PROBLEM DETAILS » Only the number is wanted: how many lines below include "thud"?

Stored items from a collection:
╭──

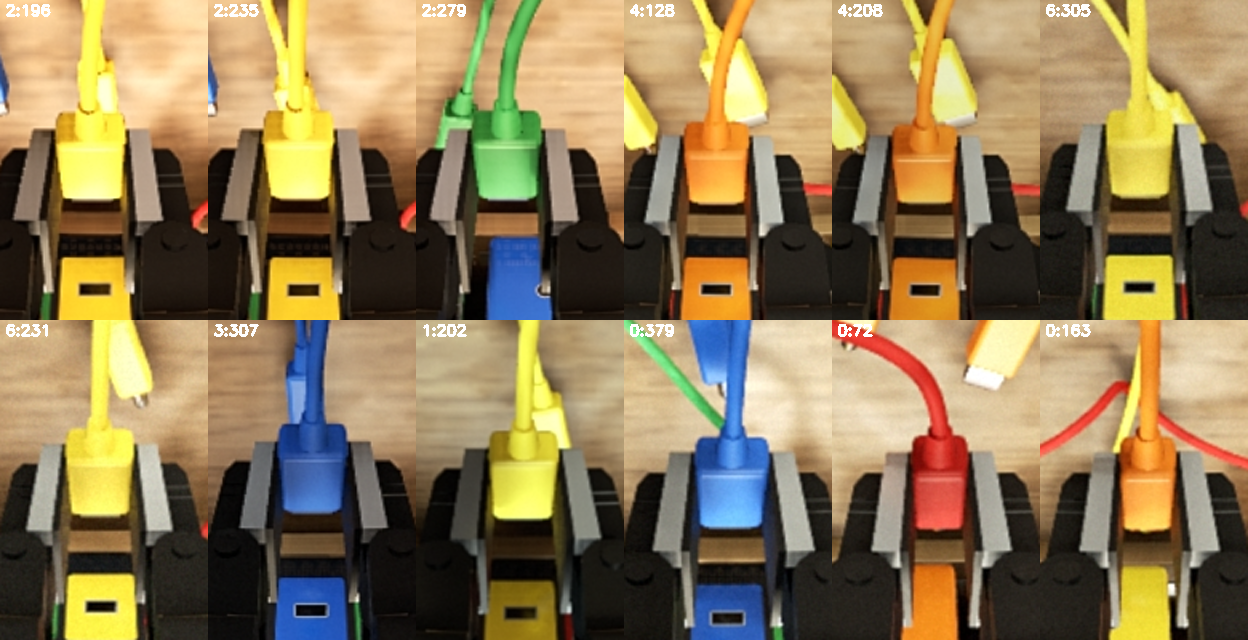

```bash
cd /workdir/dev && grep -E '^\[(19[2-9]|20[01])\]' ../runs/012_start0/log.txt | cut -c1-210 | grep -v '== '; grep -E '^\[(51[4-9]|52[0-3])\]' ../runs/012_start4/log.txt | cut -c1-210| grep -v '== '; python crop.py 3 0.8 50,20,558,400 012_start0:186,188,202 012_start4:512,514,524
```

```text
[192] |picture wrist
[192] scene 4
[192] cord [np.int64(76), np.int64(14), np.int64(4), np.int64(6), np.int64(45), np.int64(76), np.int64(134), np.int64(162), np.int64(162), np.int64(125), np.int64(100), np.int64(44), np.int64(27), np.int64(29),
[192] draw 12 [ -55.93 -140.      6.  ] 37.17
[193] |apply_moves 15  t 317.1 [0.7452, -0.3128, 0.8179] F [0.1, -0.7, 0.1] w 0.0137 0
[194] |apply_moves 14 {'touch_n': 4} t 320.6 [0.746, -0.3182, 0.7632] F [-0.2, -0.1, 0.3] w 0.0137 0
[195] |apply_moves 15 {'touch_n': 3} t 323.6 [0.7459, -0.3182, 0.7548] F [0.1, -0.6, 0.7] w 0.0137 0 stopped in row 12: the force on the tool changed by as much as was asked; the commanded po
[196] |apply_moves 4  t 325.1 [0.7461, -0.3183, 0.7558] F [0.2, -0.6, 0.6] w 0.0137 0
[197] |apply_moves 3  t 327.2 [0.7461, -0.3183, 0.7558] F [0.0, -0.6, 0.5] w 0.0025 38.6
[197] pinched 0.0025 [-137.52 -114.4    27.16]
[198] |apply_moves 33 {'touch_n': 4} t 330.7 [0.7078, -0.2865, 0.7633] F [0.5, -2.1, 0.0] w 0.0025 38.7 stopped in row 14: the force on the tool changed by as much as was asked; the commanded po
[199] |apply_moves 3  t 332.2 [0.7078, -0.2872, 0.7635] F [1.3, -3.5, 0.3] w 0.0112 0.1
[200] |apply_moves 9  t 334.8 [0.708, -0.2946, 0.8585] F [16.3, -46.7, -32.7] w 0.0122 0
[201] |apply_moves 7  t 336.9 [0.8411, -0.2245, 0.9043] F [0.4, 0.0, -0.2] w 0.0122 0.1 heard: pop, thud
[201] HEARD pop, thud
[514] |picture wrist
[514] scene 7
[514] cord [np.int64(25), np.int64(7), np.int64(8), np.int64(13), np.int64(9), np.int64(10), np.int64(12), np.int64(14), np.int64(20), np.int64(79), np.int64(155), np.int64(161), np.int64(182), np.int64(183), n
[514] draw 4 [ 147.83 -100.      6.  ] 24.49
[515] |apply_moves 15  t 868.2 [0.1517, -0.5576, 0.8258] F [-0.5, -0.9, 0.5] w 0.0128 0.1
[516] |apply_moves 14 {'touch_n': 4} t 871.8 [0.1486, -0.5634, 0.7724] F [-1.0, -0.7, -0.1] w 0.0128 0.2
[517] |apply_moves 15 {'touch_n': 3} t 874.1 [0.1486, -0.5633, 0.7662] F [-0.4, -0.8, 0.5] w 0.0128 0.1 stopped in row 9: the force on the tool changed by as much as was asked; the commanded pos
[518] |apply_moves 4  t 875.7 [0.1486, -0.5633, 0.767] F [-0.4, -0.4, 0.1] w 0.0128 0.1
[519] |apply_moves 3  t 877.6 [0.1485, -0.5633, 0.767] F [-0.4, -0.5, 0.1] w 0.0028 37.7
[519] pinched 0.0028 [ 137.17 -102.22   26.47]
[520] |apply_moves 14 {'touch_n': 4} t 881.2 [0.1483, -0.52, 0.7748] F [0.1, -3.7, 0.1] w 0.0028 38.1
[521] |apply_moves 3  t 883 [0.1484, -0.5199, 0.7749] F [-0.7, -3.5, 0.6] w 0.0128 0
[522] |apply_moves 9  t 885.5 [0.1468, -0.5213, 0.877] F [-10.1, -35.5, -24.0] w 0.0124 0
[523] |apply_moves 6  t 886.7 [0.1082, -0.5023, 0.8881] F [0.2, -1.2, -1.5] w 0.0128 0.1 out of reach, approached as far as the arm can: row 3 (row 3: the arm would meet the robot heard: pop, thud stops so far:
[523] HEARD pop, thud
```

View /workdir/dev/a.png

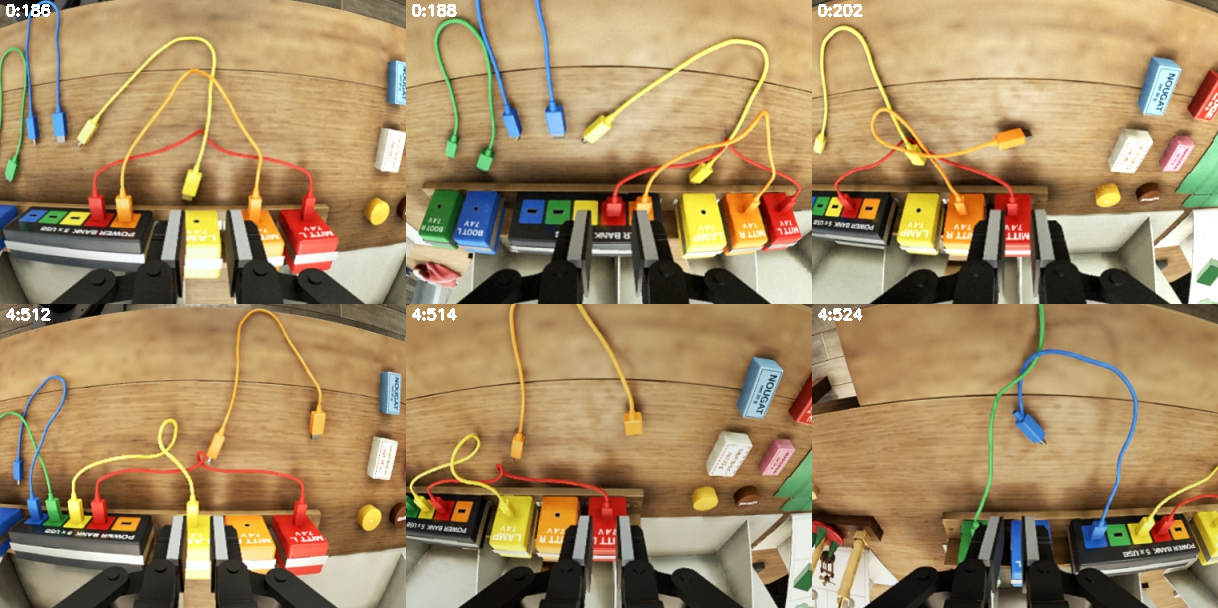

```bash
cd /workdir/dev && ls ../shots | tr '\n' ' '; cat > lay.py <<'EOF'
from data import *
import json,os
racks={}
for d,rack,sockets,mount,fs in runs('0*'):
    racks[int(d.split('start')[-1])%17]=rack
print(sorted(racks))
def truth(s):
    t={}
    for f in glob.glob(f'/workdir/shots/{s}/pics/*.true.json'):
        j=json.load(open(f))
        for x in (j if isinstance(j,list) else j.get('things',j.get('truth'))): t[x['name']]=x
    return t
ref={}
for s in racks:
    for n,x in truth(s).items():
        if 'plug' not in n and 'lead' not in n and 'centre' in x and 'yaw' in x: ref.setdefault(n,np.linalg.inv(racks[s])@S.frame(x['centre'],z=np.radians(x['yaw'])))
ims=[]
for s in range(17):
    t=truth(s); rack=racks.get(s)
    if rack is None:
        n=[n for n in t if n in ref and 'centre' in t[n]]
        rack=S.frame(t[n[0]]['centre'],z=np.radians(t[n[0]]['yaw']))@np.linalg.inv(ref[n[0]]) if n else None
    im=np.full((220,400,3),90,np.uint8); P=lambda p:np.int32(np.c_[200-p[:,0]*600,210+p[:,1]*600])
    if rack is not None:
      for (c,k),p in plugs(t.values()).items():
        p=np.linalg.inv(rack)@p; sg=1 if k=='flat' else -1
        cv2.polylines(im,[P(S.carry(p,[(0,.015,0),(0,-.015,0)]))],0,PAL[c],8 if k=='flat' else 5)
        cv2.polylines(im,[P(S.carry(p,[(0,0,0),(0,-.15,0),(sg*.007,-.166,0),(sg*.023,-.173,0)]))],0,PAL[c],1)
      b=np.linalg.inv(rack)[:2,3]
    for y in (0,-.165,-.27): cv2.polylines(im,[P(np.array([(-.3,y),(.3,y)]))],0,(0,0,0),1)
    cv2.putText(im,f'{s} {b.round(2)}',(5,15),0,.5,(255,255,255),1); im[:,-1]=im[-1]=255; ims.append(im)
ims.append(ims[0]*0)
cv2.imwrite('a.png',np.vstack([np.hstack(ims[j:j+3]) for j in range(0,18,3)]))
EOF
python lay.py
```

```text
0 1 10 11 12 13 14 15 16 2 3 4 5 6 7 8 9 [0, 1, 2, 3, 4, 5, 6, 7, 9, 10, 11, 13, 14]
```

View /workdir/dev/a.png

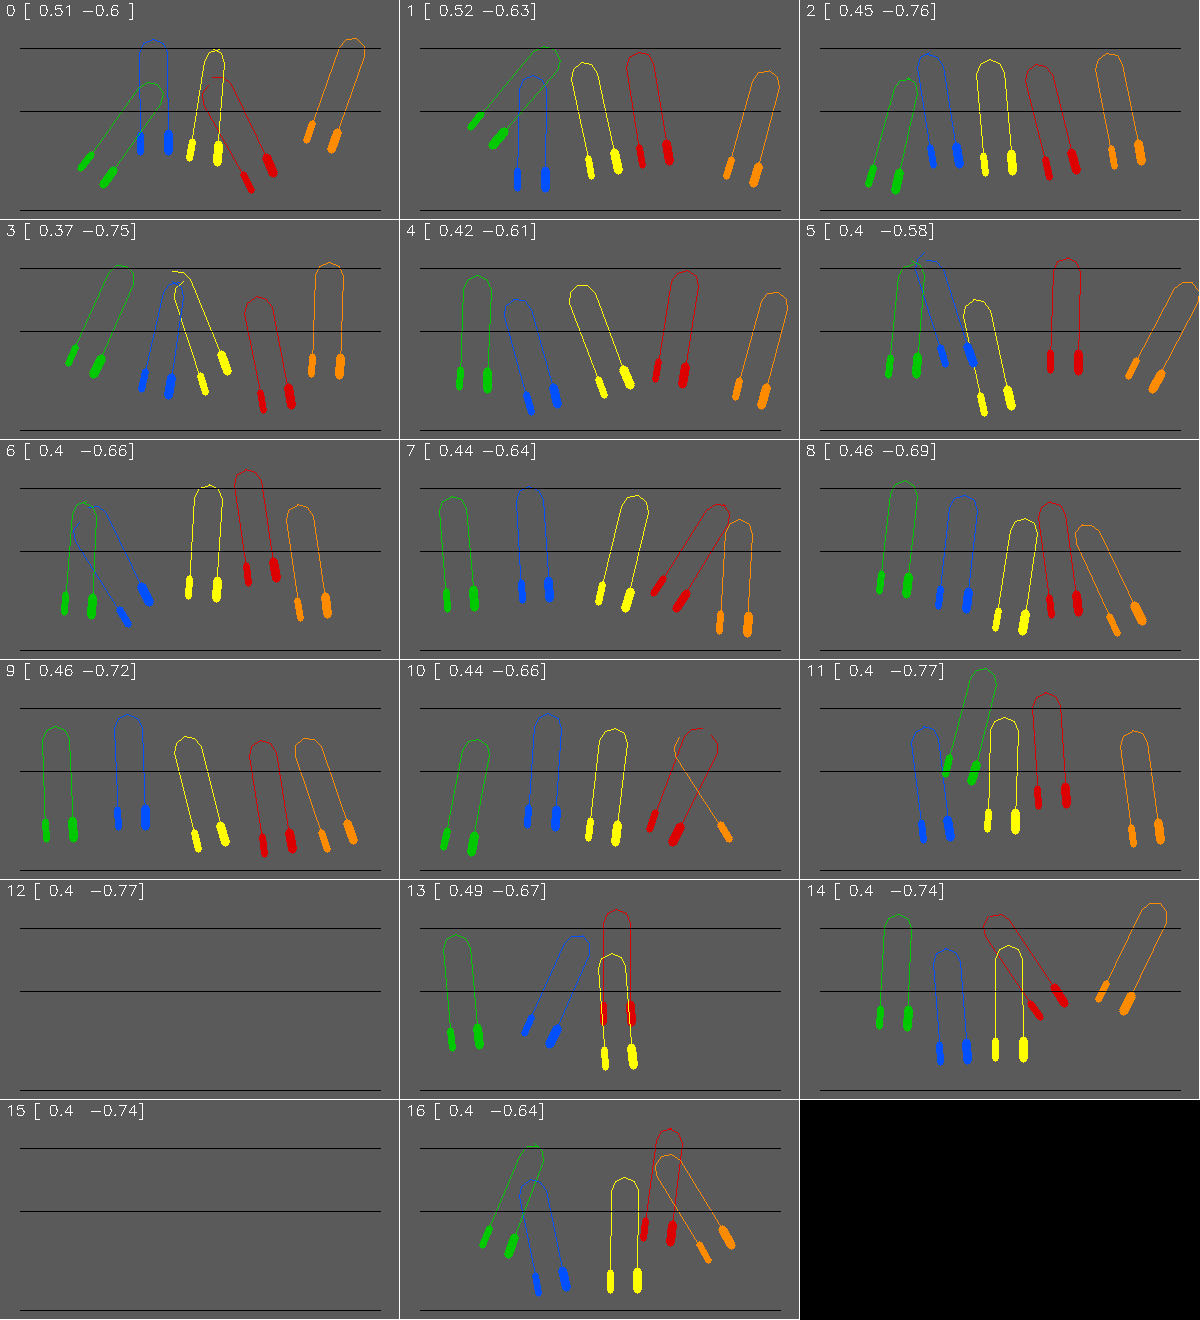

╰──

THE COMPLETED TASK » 4